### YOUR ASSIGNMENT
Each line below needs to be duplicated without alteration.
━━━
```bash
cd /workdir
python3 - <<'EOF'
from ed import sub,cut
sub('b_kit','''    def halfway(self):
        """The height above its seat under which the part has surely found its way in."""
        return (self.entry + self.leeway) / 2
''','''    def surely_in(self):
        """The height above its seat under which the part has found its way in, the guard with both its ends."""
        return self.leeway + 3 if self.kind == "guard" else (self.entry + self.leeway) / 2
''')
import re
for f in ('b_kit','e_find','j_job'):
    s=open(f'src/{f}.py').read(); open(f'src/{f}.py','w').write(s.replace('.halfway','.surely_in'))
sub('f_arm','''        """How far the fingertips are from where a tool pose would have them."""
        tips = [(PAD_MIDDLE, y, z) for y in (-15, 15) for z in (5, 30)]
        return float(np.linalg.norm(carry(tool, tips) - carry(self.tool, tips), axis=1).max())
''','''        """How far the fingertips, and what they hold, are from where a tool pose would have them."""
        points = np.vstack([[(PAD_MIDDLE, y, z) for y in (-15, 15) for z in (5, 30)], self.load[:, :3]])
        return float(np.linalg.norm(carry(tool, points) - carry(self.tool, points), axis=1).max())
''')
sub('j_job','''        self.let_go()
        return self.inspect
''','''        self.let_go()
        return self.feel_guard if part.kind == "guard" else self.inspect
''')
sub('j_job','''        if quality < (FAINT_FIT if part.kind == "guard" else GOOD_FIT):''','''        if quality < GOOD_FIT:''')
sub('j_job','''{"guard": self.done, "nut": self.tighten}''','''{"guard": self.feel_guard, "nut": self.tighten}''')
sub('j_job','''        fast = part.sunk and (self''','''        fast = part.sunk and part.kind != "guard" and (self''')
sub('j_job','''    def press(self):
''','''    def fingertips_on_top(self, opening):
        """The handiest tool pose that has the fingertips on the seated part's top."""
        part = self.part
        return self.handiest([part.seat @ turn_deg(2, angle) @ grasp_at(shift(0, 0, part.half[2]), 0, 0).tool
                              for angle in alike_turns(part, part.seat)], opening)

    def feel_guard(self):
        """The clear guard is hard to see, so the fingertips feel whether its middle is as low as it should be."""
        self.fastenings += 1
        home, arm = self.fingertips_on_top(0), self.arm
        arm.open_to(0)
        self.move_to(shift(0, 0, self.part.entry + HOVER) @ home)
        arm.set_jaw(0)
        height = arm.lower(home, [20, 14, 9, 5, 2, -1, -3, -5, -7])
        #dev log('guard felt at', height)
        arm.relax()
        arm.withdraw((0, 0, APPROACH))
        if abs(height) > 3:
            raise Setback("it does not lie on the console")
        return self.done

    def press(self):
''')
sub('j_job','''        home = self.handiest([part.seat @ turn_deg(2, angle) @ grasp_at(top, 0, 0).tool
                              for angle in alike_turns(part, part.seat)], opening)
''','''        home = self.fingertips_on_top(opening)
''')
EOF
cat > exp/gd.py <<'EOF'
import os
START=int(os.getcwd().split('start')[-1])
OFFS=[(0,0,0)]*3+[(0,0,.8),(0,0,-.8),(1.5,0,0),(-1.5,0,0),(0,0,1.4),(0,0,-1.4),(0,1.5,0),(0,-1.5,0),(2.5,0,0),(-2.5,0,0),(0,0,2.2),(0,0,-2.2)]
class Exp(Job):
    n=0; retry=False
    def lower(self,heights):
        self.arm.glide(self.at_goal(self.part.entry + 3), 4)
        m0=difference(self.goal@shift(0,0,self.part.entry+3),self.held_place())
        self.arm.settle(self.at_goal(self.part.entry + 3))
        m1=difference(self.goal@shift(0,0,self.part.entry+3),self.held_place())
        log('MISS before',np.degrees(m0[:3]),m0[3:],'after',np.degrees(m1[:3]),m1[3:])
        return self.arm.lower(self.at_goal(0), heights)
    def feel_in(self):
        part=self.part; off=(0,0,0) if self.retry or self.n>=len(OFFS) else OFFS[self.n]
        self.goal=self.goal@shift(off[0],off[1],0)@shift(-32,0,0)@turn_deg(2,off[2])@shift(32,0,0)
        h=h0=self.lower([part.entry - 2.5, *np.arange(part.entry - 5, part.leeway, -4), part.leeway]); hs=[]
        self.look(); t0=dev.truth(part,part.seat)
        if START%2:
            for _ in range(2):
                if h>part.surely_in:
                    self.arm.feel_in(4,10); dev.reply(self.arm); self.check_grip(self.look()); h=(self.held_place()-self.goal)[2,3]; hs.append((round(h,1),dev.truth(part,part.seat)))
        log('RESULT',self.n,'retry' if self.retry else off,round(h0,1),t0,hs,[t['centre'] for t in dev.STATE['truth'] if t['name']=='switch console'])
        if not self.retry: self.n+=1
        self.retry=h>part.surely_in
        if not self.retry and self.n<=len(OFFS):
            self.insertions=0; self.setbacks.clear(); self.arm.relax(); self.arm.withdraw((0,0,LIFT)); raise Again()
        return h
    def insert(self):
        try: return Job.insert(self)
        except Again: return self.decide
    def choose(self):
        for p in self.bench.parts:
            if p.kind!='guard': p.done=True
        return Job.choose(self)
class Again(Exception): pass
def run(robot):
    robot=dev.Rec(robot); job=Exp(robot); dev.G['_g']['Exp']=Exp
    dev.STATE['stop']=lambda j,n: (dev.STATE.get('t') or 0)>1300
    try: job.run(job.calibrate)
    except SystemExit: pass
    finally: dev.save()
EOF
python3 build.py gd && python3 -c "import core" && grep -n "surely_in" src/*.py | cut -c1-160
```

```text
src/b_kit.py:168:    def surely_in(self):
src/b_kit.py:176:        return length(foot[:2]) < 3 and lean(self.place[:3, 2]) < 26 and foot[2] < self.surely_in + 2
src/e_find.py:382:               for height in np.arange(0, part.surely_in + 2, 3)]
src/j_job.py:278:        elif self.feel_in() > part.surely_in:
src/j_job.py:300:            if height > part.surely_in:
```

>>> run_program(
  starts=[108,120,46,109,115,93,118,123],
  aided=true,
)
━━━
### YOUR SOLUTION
```bash
cd /workdir
python3 - <<'EOF'
from ed import sub,cut
sub('b_kit','''    def halfway(self):
        """The height above its seat under which the part has surely found its way in."""
        return (self.entry + self.leeway) / 2
''','''    def surely_in(self):
        """The height above its seat under which the part has found its way in, the guard with both its ends."""
        return self.leeway + 3 if self.kind == "guard" else (self.entry + self.leeway) / 2
''')
import re
for f in ('b_kit','e_find','j_job'):
    s=open(f'src/{f}.py').read(); open(f'src/{f}.py','w').write(s.replace('.halfway','.surely_in'))
sub('f_arm','''        """How far the fingertips are from where a tool pose would have them."""
        tips = [(PAD_MIDDLE, y, z) for y in (-15, 15) for z in (5, 30)]
        return float(np.linalg.norm(carry(tool, tips) - carry(self.tool, tips), axis=1).max())
''','''        """How far the fingertips, and what they hold, are from where a tool pose would have them."""
        points = np.vstack([[(PAD_MIDDLE, y, z) for y in (-15, 15) for z in (5, 30)], self.load[:, :3]])
        return float(np.linalg.norm(carry(tool, points) - carry(self.tool, points), axis=1).max())
''')
sub('j_job','''        self.let_go()
        return self.inspect
''','''        self.let_go()
        return self.feel_guard if part.kind == "guard" else self.inspect
''')
sub('j_job','''        if quality < (FAINT_FIT if part.kind == "guard" else GOOD_FIT):''','''        if quality < GOOD_FIT:''')
sub('j_job','''{"guard": self.done, "nut": self.tighten}''','''{"guard": self.feel_guard, "nut": self.tighten}''')
sub('j_job','''        fast = part.sunk and (self''','''        fast = part.sunk and part.kind != "guard" and (self''')
sub('j_job','''    def press(self):
''','''    def fingertips_on_top(self, opening):
        """The handiest tool pose that has the fingertips on the seated part's top."""
        part = self.part
        return self.handiest([part.seat @ turn_deg(2, angle) @ grasp_at(shift(0, 0, part.half[2]), 0, 0).tool
                              for angle in alike_turns(part, part.seat)], opening)

    def feel_guard(self):
        """The clear guard is hard to see, so the fingertips feel whether its middle is as low as it should be."""
        self.fastenings += 1
        home, arm = self.fingertips_on_top(0), self.arm
        arm.open_to(0)
        self.move_to(shift(0, 0, self.part.entry + HOVER) @ home)
        arm.set_jaw(0)
        height = arm.lower(home, [20, 14, 9, 5, 2, -1, -3, -5, -7])
        #dev log('guard felt at', height)
        arm.relax()
        arm.withdraw((0, 0, APPROACH))
        if abs(height) > 3:
            raise Setback("it does not lie on the console")
        return self.done

    def press(self):
''')
sub('j_job','''        home = self.handiest([part.seat @ turn_deg(2, angle) @ grasp_at(top, 0, 0).tool
                              for angle in alike_turns(part, part.seat)], opening)
''','''        home = self.fingertips_on_top(opening)
''')
EOF
cat > exp/gd.py <<'EOF'
import os
START=int(os.getcwd().split('start')[-1])
OFFS=[(0,0,0)]*3+[(0,0,.8),(0,0,-.8),(1.5,0,0),(-1.5,0,0),(0,0,1.4),(0,0,-1.4),(0,1.5,0),(0,-1.5,0),(2.5,0,0),(-2.5,0,0),(0,0,2.2),(0,0,-2.2)]
class Exp(Job):
    n=0; retry=False
    def lower(self,heights):
        self.arm.glide(self.at_goal(self.part.entry + 3), 4)
        m0=difference(self.goal@shift(0,0,self.part.entry+3),self.held_place())
        self.arm.settle(self.at_goal(self.part.entry + 3))
        m1=difference(self.goal@shift(0,0,self.part.entry+3),self.held_place())
        log('MISS before',np.degrees(m0[:3]),m0[3:],'after',np.degrees(m1[:3]),m1[3:])
        return self.arm.lower(self.at_goal(0), heights)
    def feel_in(self):
        part=self.part; off=(0,0,0) if self.retry or self.n>=len(OFFS) else OFFS[self.n]
        self.goal=self.goal@shift(off[0],off[1],0)@shift(-32,0,0)@turn_deg(2,off[2])@shift(32,0,0)
        h=h0=self.lower([part.entry - 2.5, *np.arange(part.entry - 5, part.leeway, -4), part.leeway]); hs=[]
        self.look(); t0=dev.truth(part,part.seat)
        if START%2:
            for _ in range(2):
                if h>part.surely_in:
                    self.arm.feel_in(4,10); dev.reply(self.arm); self.check_grip(self.look()); h=(self.held_place()-self.goal)[2,3]; hs.append((round(h,1),dev.truth(part,part.seat)))
        log('RESULT',self.n,'retry' if self.retry else off,round(h0,1),t0,hs,[t['centre'] for t in dev.STATE['truth'] if t['name']=='switch console'])
        if not self.retry: self.n+=1
        self.retry=h>part.surely_in
        if not self.retry and self.n<=len(OFFS):
            self.insertions=0; self.setbacks.clear(); self.arm.relax(); self.arm.withdraw((0,0,LIFT)); raise Again()
        return h
    def insert(self):
        try: return Job.insert(self)
        except Again: return self.decide
    def choose(self):
        for p in self.bench.parts:
            if p.kind!='guard': p.done=True
        return Job.choose(self)
class Again(Exception): pass
def run(robot):
    robot=dev.Rec(robot); job=Exp(robot); dev.G['_g']['Exp']=Exp
    dev.STATE['stop']=lambda j,n: (dev.STATE.get('t') or 0)>1300
    try: job.run(job.calibrate)
    except SystemExit: pass
    finally: dev.save()
EOF
python3 build.py gd && python3 -c "import core" && grep -n "surely_in" src/*.py | cut -c1-160
```

```text
src/b_kit.py:168:    def surely_in(self):
src/b_kit.py:176:        return length(foot[:2]) < 3 and lean(self.place[:3, 2]) < 26 and foot[2] < self.surely_in + 2
src/e_find.py:382:               for height in np.arange(0, part.surely_in + 2, 3)]
src/j_job.py:278:        elif self.feel_in() > part.surely_in:
src/j_job.py:300:            if height > part.surely_in:
```

>>> run_program(
  starts=[108,120,46,109,115,93,118,123],
  aided=true,
)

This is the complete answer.